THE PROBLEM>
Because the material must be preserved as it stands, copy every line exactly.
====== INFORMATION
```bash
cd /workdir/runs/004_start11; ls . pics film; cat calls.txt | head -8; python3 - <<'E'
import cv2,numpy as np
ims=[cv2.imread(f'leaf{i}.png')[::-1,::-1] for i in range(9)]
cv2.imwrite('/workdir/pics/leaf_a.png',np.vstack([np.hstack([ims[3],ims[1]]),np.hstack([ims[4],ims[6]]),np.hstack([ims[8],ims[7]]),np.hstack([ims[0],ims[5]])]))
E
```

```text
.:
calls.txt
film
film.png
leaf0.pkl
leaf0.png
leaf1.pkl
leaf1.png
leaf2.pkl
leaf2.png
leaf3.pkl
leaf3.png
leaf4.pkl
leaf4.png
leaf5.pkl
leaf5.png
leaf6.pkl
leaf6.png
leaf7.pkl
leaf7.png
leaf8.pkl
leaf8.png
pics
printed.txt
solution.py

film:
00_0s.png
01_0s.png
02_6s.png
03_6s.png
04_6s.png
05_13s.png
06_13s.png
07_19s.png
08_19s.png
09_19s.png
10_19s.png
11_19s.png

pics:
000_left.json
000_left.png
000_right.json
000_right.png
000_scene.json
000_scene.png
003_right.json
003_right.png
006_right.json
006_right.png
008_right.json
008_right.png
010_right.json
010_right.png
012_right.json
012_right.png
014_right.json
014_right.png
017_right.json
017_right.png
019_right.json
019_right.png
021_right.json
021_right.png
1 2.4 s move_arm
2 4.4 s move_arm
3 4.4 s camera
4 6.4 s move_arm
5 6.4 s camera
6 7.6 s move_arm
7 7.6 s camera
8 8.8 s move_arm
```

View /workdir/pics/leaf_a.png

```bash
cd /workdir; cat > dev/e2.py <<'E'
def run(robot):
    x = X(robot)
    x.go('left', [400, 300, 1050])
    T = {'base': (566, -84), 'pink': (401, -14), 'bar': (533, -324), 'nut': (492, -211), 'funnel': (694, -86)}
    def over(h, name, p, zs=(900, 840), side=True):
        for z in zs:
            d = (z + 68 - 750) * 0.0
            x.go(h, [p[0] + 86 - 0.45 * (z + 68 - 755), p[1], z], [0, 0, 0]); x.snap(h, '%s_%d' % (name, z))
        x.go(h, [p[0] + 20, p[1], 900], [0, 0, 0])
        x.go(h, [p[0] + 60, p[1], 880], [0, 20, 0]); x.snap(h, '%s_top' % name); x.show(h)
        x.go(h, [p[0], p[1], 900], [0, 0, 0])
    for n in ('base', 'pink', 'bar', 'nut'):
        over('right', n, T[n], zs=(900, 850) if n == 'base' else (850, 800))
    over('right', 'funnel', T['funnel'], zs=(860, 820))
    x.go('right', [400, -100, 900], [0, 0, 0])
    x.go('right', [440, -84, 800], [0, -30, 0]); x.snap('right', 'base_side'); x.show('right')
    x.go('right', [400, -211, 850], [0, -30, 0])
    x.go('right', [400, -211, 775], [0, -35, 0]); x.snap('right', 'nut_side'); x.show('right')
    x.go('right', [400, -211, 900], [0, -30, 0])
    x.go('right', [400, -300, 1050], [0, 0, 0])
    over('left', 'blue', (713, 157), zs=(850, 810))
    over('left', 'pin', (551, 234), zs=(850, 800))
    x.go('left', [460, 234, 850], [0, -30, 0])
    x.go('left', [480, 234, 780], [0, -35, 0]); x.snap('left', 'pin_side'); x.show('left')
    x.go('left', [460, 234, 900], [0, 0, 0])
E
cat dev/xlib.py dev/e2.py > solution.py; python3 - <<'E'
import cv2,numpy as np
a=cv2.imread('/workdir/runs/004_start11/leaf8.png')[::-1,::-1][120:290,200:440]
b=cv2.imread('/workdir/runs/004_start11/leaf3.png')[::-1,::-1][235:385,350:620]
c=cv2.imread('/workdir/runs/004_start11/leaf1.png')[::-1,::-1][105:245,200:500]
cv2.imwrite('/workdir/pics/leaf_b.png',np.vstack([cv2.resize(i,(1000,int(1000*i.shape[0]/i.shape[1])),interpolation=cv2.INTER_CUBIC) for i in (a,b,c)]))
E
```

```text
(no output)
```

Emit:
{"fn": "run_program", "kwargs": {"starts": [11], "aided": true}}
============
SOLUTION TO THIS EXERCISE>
```bash
cd /workdir/runs/004_start11; ls . pics film; cat calls.txt | head -8; python3 - <<'E'
import cv2,numpy as np
ims=[cv2.imread(f'leaf{i}.png')[::-1,::-1] for i in range(9)]
cv2.imwrite('/workdir/pics/leaf_a.png',np.vstack([np.hstack([ims[3],ims[1]]),np.hstack([ims[4],ims[6]]),np.hstack([ims[8],ims[7]]),np.hstack([ims[0],ims[5]])]))
E
```

```text
.:
calls.txt
film
film.png
leaf0.pkl
leaf0.png
leaf1.pkl
leaf1.png
leaf2.pkl
leaf2.png
leaf3.pkl
leaf3.png
leaf4.pkl
leaf4.png
leaf5.pkl
leaf5.png
leaf6.pkl
leaf6.png
leaf7.pkl
leaf7.png
leaf8.pkl
leaf8.png
pics
printed.txt
solution.py

film:
00_0s.png
01_0s.png
02_6s.png
03_6s.png
04_6s.png
05_13s.png
06_13s.png
07_19s.png
08_19s.png
09_19s.png
10_19s.png
11_19s.png

pics:
000_left.json
000_left.png
000_right.json
000_right.png
000_scene.json
000_scene.png
003_right.json
003_right.png
006_right.json
006_right.png
008_right.json
008_right.png
010_right.json
010_right.png
012_right.json
012_right.png
014_right.json
014_right.png
017_right.json
017_right.png
019_right.json
019_right.png
021_right.json
021_right.png
1 2.4 s move_arm
2 4.4 s move_arm
3 4.4 s camera
4 6.4 s move_arm
5 6.4 s camera
6 7.6 s move_arm
7 7.6 s camera
8 8.8 s move_arm
```

View /workdir/pics/leaf_a.png

```bash
cd /workdir; cat > dev/e2.py <<'E'
def run(robot):
    x = X(robot)
    x.go('left', [400, 300, 1050])
    T = {'base': (566, -84), 'pink': (401, -14), 'bar': (533, -324), 'nut': (492, -211), 'funnel': (694, -86)}
    def over(h, name, p, zs=(900, 840), side=True):
        for z in zs:
            d = (z + 68 - 750) * 0.0
            x.go(h, [p[0] + 86 - 0.45 * (z + 68 - 755), p[1], z], [0, 0, 0]); x.snap(h, '%s_%d' % (name, z))
        x.go(h, [p[0] + 20, p[1], 900], [0, 0, 0])
        x.go(h, [p[0] + 60, p[1], 880], [0, 20, 0]); x.snap(h, '%s_top' % name); x.show(h)
        x.go(h, [p[0], p[1], 900], [0, 0, 0])
    for n in ('base', 'pink', 'bar', 'nut'):
        over('right', n, T[n], zs=(900, 850) if n == 'base' else (850, 800))
    over('right', 'funnel', T['funnel'], zs=(860, 820))
    x.go('right', [400, -100, 900], [0, 0, 0])
    x.go('right', [440, -84, 800], [0, -30, 0]); x.snap('right', 'base_side'); x.show('right')
    x.go('right', [400, -211, 850], [0, -30, 0])
    x.go('right', [400, -211, 775], [0, -35, 0]); x.snap('right', 'nut_side'); x.show('right')
    x.go('right', [400, -211, 900], [0, -30, 0])
    x.go('right', [400, -300, 1050], [0, 0, 0])
    over('left', 'blue', (713, 157), zs=(850, 810))
    over('left', 'pin', (551, 234), zs=(850, 800))
    x.go('left', [460, 234, 850], [0, -30, 0])
    x.go('left', [480, 234, 780], [0, -35, 0]); x.snap('left', 'pin_side'); x.show('left')
    x.go('left', [460, 234, 900], [0, 0, 0])
E
cat dev/xlib.py dev/e2.py > solution.py; python3 - <<'E'
import cv2,numpy as np
a=cv2.imread('/workdir/runs/004_start11/leaf8.png')[::-1,::-1][120:290,200:440]
b=cv2.imread('/workdir/runs/004_start11/leaf3.png')[::-1,::-1][235:385,350:620]
c=cv2.imread('/workdir/runs/004_start11/leaf1.png')[::-1,::-1][105:245,200:500]
cv2.imwrite('/workdir/pics/leaf_b.png',np.vstack([cv2.resize(i,(1000,int(1000*i.shape[0]/i.shape[1])),interpolation=cv2.INTER_CUBIC) for i in (a,b,c)]))
E
```

```text
(no output)
```

Emit:
{"fn": "run_program", "kwargs": {"starts": [11], "aided": true}}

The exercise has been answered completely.